The era of historically lacklustre wage growth in Australia appears to have bottomed out, meaning Aussie workers may soon be looking at a pay rise above inflation.
And with property prices in Sydney and Melbourne continuing to fall, and no rise in interest rates on the near horizon, that could mean life is about to get slowly more affordable for many Australians.
That was the small ray of light in what was an otherwise underwhelming monetary policy statement from Reserve Bank of Australia governor Philip Lowe on Tuesday.
Dr Lowe announced there would be no change to the cash rate from its current 1.5 per cent. The decision makes it a record 18 meetings in a row that the RBA made no change to the cash rate – coinciding exactly with Mr Lowe’s tenure as governor.
While the employment market was strong and would continue to grow, wage growth remained a problem, Dr Lowe said.
“Notwithstanding the improving labour market, wages growth remains low. This is likely to continue for a while yet, although the stronger economy should see some lift in wages growth over time,” he said.

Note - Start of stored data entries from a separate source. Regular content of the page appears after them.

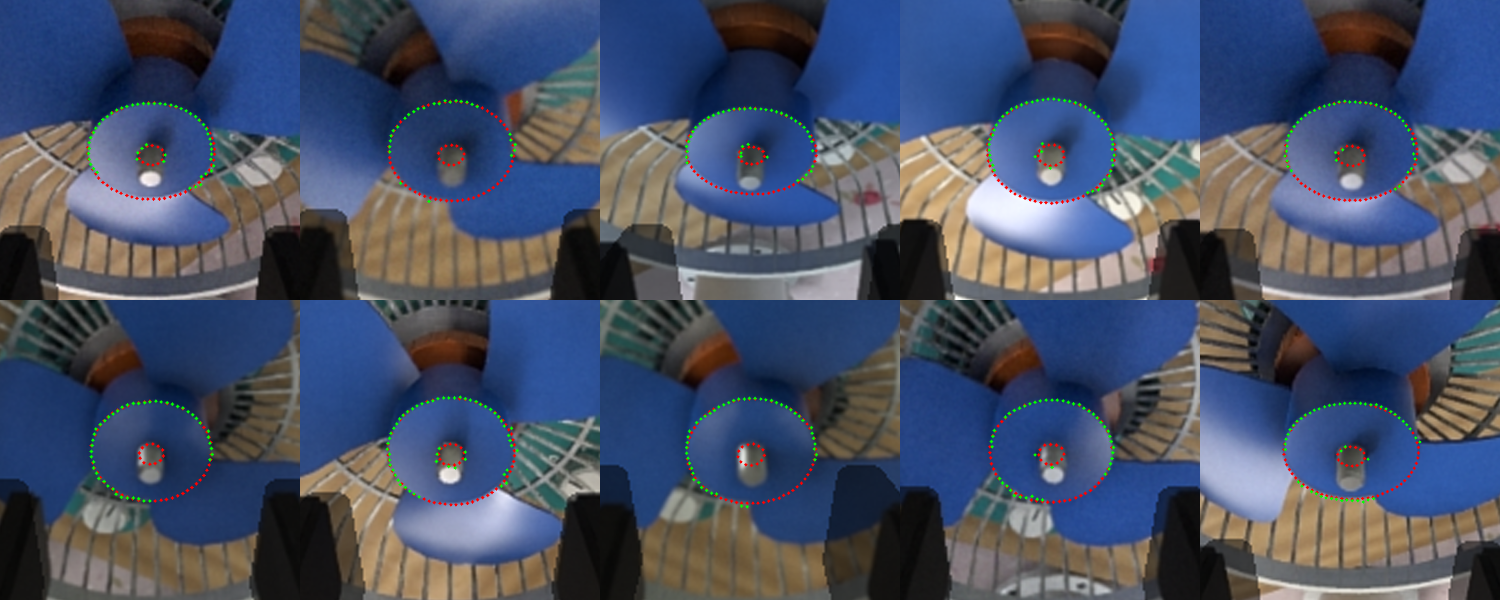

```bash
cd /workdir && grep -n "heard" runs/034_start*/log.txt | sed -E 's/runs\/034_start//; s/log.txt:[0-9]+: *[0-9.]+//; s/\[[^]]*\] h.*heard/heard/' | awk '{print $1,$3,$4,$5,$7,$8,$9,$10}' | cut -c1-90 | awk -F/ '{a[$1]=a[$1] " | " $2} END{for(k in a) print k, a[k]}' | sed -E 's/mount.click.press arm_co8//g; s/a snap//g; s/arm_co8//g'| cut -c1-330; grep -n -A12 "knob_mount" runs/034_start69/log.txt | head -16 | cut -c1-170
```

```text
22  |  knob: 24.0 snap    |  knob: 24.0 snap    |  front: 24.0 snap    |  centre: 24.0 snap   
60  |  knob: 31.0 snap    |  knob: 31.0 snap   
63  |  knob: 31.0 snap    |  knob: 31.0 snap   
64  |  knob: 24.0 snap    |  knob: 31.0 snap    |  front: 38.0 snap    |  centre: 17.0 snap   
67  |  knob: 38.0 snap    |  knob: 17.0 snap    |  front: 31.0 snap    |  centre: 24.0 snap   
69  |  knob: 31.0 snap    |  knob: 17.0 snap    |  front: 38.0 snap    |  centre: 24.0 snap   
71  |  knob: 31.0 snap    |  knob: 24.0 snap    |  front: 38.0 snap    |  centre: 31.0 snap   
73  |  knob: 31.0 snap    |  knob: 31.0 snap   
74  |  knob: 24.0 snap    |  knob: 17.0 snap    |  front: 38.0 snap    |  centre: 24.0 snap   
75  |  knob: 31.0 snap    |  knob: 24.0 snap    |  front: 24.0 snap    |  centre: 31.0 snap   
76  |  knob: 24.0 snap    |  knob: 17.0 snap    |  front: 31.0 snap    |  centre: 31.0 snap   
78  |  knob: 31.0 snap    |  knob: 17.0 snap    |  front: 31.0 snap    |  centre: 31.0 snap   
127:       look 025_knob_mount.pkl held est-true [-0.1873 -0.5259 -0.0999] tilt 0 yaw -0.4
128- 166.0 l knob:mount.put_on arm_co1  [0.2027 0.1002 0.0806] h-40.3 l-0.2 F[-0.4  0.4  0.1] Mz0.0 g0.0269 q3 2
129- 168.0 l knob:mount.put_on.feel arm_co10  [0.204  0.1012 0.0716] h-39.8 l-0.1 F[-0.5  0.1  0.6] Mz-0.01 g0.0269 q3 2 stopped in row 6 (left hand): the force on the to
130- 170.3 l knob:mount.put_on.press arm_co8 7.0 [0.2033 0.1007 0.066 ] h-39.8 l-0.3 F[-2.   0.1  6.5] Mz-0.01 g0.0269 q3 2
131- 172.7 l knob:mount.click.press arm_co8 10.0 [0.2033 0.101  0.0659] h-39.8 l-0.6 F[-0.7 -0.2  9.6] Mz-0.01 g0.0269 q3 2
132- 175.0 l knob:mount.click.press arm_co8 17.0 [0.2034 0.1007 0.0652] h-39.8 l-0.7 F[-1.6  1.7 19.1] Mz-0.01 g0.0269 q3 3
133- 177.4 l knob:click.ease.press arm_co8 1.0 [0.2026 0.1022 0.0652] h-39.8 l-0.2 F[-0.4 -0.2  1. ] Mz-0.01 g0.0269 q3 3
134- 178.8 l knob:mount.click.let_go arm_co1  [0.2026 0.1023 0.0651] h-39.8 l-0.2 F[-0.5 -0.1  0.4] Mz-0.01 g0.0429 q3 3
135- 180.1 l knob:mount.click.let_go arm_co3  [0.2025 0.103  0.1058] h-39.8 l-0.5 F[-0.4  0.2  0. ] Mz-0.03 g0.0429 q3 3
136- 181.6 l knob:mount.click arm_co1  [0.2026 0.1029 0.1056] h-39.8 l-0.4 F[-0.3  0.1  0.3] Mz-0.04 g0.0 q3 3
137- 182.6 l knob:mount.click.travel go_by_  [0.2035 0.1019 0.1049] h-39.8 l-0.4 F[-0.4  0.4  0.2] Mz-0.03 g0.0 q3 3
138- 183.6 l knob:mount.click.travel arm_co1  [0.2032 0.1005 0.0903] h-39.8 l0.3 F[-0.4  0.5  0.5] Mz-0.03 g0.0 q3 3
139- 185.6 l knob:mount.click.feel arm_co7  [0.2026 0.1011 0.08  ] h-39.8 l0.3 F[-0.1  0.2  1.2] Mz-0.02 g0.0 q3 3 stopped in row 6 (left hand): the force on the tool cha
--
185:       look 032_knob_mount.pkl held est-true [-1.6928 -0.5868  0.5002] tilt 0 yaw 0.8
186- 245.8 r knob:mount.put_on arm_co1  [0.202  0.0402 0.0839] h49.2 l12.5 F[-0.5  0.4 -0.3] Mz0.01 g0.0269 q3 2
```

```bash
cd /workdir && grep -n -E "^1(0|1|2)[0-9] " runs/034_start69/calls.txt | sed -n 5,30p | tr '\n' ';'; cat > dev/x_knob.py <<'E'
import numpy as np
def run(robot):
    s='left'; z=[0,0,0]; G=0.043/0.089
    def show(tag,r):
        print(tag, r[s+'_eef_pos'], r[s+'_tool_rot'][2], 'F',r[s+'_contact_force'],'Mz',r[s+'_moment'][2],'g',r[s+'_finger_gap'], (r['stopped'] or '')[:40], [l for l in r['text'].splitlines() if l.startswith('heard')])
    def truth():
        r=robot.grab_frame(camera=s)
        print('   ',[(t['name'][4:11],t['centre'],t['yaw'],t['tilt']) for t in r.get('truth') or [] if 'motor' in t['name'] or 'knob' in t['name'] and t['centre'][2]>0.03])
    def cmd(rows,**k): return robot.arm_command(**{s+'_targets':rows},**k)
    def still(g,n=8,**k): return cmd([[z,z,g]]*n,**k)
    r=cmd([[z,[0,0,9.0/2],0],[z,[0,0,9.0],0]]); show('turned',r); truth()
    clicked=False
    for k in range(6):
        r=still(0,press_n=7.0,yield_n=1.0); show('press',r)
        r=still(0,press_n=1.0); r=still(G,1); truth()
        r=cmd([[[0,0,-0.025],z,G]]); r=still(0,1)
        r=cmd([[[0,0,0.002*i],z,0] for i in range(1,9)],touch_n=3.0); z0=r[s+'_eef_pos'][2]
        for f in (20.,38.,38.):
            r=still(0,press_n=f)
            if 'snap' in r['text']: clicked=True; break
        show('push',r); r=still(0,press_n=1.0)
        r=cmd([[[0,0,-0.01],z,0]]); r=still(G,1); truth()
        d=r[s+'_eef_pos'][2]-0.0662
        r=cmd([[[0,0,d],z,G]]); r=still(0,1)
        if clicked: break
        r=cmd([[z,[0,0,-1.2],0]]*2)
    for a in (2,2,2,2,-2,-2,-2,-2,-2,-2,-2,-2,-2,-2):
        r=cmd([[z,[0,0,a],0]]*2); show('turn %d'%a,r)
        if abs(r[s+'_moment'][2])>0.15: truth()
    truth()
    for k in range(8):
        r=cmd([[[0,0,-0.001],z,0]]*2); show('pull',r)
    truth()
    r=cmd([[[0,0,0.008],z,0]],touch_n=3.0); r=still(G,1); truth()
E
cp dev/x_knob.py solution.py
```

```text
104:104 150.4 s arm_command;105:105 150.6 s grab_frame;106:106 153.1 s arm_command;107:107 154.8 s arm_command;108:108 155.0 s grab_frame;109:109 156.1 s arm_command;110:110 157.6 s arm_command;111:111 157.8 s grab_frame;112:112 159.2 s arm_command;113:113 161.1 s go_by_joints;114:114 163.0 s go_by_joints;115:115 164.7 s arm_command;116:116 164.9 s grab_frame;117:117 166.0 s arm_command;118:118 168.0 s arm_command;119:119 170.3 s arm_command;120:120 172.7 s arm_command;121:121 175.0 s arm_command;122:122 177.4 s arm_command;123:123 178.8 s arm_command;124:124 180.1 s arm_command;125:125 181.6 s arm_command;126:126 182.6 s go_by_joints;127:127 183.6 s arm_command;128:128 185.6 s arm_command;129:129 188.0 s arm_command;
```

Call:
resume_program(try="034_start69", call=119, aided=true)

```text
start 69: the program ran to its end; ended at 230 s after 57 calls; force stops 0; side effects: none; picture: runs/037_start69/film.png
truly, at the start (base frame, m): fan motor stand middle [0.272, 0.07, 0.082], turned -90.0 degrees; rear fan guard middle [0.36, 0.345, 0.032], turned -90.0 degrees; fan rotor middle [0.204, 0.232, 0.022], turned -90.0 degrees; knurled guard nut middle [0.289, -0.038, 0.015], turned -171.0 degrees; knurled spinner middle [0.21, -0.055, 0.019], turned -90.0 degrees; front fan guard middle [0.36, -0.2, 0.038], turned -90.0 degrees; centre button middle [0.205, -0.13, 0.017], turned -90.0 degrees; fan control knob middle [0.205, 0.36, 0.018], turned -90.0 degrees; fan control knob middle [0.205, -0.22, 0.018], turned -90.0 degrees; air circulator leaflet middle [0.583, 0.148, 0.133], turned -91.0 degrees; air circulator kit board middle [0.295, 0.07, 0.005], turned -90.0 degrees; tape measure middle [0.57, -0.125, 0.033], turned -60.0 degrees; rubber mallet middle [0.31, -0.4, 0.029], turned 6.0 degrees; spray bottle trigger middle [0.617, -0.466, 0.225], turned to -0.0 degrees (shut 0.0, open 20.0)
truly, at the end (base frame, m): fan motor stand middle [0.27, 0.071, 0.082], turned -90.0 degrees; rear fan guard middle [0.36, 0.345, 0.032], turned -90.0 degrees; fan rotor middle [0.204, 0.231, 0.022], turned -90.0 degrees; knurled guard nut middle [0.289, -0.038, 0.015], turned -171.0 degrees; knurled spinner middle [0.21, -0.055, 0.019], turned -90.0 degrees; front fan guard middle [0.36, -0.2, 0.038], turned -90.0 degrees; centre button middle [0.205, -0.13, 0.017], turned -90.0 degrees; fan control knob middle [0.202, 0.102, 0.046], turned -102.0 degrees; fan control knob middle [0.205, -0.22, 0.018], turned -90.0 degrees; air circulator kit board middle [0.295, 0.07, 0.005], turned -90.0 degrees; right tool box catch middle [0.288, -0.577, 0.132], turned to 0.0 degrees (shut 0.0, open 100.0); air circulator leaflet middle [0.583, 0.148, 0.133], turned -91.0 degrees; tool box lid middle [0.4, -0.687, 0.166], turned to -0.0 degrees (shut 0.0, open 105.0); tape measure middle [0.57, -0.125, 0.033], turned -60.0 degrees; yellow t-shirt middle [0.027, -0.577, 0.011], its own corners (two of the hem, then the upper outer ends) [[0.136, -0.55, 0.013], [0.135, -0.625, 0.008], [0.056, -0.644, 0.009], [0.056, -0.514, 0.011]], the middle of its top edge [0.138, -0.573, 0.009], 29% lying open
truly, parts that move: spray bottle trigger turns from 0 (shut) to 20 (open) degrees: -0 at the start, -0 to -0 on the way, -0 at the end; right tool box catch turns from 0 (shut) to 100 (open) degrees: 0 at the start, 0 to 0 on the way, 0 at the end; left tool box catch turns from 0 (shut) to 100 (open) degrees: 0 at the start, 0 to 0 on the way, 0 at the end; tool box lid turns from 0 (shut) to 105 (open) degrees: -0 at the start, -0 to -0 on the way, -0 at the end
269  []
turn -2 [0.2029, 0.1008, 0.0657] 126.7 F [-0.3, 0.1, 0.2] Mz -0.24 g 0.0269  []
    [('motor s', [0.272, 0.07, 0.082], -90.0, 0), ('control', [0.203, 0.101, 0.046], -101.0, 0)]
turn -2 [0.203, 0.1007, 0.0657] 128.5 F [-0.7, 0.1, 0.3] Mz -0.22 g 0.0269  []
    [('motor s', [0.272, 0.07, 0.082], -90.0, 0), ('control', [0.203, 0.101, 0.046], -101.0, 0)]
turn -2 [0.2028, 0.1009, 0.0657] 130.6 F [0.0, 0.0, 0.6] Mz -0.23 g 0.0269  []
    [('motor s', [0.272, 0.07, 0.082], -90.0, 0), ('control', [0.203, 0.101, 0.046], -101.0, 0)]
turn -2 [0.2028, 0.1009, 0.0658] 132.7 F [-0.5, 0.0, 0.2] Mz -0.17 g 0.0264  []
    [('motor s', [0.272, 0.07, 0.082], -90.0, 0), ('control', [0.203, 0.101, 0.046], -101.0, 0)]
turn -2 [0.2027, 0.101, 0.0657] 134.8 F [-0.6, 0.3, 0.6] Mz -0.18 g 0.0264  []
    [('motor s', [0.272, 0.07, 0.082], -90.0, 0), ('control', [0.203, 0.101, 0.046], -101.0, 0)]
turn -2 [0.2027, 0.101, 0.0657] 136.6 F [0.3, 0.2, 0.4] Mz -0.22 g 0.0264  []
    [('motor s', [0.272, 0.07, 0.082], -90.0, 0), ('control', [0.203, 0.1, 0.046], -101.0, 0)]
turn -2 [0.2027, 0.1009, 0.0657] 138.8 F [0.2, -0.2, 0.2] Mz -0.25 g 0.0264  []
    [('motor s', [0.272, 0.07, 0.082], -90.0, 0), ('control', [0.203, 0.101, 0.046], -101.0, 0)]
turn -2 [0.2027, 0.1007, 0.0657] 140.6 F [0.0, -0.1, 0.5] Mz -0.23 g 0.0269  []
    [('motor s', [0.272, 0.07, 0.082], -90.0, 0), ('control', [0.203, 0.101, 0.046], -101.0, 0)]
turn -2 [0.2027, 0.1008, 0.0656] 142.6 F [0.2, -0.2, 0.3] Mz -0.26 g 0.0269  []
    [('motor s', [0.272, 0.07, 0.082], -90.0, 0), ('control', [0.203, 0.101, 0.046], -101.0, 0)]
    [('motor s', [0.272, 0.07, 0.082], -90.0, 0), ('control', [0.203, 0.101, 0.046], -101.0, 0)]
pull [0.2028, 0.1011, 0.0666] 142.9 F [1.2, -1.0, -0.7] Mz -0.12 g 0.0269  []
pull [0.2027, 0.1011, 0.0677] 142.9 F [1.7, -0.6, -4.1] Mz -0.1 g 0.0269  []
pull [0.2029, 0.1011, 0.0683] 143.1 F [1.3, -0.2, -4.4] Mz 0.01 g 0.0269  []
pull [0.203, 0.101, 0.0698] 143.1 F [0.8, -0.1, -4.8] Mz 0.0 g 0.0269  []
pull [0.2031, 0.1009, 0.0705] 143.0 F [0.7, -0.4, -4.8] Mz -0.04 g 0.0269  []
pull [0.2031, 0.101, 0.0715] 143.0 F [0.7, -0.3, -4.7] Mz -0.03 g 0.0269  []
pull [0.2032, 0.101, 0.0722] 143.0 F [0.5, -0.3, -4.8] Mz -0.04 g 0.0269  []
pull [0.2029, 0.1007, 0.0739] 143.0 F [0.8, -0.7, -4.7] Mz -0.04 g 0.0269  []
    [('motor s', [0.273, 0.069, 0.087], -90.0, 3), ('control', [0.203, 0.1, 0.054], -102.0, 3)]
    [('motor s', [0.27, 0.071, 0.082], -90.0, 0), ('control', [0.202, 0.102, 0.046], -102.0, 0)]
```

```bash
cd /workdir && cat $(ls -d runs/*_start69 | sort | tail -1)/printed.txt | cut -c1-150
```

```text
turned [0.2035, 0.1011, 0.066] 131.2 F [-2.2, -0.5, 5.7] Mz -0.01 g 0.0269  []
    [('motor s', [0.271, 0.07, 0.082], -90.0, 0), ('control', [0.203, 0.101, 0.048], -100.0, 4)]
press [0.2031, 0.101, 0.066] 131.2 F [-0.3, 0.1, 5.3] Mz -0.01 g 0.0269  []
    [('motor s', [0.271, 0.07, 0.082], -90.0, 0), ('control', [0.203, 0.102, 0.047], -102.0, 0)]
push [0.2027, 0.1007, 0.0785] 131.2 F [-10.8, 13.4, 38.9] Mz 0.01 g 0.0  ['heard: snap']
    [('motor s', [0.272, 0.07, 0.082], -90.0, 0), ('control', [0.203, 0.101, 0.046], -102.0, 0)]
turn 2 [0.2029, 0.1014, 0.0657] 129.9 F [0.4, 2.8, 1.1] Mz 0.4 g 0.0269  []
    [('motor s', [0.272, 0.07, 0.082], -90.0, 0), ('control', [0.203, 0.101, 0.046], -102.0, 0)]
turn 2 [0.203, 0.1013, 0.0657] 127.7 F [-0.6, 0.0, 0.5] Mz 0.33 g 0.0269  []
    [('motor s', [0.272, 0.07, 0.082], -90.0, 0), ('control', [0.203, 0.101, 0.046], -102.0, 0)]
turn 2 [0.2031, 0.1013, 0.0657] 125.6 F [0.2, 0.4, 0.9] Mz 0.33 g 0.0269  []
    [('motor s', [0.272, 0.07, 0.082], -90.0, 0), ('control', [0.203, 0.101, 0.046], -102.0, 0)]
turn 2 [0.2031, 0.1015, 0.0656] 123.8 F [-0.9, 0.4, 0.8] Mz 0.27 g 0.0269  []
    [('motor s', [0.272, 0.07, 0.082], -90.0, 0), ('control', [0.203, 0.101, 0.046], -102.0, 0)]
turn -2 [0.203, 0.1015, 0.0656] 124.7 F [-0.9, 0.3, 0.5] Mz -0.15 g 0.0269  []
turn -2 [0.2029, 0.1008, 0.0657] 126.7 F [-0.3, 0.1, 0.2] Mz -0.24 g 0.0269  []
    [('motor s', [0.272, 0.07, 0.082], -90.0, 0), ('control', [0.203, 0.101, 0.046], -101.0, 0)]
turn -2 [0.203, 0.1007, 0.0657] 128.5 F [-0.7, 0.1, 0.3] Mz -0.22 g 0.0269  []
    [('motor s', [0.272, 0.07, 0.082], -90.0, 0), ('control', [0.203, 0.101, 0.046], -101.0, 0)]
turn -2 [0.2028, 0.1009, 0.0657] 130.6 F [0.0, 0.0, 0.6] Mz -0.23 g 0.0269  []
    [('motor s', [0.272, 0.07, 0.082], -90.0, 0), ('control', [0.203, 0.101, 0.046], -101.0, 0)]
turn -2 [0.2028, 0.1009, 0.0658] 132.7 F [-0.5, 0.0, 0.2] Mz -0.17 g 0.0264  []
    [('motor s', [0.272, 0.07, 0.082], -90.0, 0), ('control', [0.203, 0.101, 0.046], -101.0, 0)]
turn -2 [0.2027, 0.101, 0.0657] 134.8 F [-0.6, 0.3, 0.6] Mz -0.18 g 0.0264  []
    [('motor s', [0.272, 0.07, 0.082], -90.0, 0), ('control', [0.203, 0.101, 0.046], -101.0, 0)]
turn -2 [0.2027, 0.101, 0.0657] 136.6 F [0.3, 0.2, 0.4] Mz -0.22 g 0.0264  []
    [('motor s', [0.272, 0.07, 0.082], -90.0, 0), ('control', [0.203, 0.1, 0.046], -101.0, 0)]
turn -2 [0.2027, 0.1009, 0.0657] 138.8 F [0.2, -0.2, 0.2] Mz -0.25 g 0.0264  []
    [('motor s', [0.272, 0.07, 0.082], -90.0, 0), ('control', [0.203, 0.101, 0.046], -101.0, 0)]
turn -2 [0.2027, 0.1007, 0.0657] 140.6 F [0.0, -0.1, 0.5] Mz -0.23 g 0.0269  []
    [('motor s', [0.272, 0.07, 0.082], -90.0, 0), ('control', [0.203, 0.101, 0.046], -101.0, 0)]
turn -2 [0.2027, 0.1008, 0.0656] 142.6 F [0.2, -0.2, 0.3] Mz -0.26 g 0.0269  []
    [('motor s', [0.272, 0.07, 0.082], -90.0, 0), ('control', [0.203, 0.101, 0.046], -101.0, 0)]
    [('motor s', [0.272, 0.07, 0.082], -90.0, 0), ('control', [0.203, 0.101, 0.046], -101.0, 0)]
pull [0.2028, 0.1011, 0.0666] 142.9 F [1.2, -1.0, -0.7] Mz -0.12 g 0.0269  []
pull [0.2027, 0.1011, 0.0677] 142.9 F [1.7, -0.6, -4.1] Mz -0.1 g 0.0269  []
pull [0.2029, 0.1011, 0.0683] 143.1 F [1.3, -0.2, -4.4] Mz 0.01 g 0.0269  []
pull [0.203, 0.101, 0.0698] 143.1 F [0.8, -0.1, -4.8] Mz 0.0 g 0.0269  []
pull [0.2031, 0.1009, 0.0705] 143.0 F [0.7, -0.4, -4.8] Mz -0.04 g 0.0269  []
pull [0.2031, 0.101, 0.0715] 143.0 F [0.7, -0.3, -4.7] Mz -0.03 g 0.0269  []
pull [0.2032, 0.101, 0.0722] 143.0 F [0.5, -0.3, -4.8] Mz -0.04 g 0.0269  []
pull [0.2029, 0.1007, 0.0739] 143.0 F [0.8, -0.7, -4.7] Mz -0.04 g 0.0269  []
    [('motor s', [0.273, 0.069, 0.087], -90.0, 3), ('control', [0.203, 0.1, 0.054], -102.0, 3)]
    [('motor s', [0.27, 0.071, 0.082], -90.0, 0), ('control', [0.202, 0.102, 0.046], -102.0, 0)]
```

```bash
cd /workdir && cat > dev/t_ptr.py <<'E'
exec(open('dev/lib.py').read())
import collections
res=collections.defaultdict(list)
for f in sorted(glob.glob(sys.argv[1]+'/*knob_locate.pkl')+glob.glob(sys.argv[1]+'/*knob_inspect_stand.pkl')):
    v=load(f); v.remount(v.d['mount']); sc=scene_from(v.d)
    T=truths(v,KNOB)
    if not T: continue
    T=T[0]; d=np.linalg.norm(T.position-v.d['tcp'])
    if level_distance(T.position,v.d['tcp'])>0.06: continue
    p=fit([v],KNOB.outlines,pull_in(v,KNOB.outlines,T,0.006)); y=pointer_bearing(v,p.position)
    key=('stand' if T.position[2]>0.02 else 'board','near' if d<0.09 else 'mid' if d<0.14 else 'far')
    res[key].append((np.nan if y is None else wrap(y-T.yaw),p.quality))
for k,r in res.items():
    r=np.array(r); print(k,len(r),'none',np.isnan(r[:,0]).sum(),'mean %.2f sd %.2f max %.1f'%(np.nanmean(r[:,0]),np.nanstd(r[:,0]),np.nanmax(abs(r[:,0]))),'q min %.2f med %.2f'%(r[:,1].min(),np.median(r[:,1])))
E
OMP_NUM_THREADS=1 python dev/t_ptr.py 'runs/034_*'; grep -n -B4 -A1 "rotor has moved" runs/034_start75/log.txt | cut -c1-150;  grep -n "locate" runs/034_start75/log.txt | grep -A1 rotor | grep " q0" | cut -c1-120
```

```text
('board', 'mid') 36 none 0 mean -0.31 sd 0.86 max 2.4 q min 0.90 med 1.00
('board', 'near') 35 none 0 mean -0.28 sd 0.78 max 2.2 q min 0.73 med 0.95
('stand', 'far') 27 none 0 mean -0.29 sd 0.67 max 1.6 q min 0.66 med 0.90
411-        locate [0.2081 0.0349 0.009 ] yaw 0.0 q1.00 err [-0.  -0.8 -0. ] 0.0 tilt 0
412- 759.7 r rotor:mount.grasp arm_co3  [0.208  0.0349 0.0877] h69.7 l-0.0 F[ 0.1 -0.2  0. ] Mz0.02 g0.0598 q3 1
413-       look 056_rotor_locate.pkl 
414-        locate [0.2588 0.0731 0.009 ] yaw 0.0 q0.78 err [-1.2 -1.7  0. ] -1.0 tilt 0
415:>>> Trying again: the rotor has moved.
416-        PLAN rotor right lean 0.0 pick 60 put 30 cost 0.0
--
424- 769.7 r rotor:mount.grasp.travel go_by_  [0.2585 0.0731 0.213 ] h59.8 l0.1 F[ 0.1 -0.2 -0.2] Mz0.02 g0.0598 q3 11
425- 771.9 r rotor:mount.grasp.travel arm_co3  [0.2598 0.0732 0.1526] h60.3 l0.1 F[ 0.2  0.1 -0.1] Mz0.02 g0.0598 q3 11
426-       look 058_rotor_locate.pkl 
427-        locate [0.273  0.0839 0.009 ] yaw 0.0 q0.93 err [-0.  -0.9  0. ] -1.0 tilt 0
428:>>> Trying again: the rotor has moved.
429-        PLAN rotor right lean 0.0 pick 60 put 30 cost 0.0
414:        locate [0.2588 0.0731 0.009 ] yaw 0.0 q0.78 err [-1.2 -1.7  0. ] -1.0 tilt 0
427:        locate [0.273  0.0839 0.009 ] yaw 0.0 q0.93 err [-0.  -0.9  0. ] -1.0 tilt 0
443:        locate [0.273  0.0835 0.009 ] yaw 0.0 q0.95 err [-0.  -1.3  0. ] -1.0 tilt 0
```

“Consistent with this, the rate of wages growth appears to have troughed and there are reports that some employers are finding it more difficult to hire workers with the necessary skills.”
Dr Lowe did not elaborate, but the implication was that if employers are finding it harder to find appropriate workers, they will have to offer to pay more if they want to attract the employees with the necessary skills.
In other words, the supply and demand dynamic is tipping in favour of workers, which will eventually push up wages – at least in certain jobs and certain industries.
Callam Pickering, APAC economist for global job site Indeed, told The New Daily wage growth, which is currently 2 per cent per annum in the private sector, would pick up slowly over the coming year.
“I anticipate it will get to 2.25 per cent by the end of the year. Or if the economy performs better than expected, it could get to 2.5 per cent. But the key is it will be very gradual.”
That would put wage growth just above inflation, which currently sits at 2 per cent – though the RBA predicted that too would pick up to “a bit above 2 per cent”.
Mr Pickering said anecdotal evidence suggested industries such as construction, healthcare and tech were finding skill shortages, which was giving workers in those industries more bargaining power. As employment rates rise, he said this bargaining power would extend to other industries.
House prices are down
For the second month in a row, the RBA formally acknowledged that property prices were falling in Sydney and Melbourne.
This was corroborated by research from CoreLogic, also out on Tuesday, which found property prices in March fell by 0.3 per cent in Sydney and 0.2 per cent in Melbourne.
Property prices also fell in Adelaide (-0.3 per cent), and picked up slightly in Brisbane (0.1 per cent), Canberra (0.2 per cent) and Perth (0.3 per cent).
Darwin and Hobart saw more considerable growth, of 1 per cent and 1.7 per cent respectively.
Averaged out across Australia, property values saw no growth and no losses.
However, in towns and cities neighbouring big cities, such as Geelong in Victoria and Newcastle in New South Wales, property prices performed much better.
Overall, the losses were less severe than in February, particularly in Sydney, which saw 0.5 per cent come off the value of its median dwelling, compared to just 0.3 per cent in March.
CoreLogic’s head of research Tim Lawless said this showed the housing market may be “close to finding a floor” – that is, that the feared property bubble would not be bursting dramatically.
However, Mr Lawless predicted the days of extreme growth fuelling intense speculation would not return.
“Despite the potential improvement in credit availability for investors, rental yields remain low and credit policy is likely to be firmly under the spotlight following the banking royal commission,” he said.
“Considering these factors, even if the housing market is close to finding a floor, the prospects for a rebound in capital gains, as seen through late 2016 and early 2017, are far less likely.”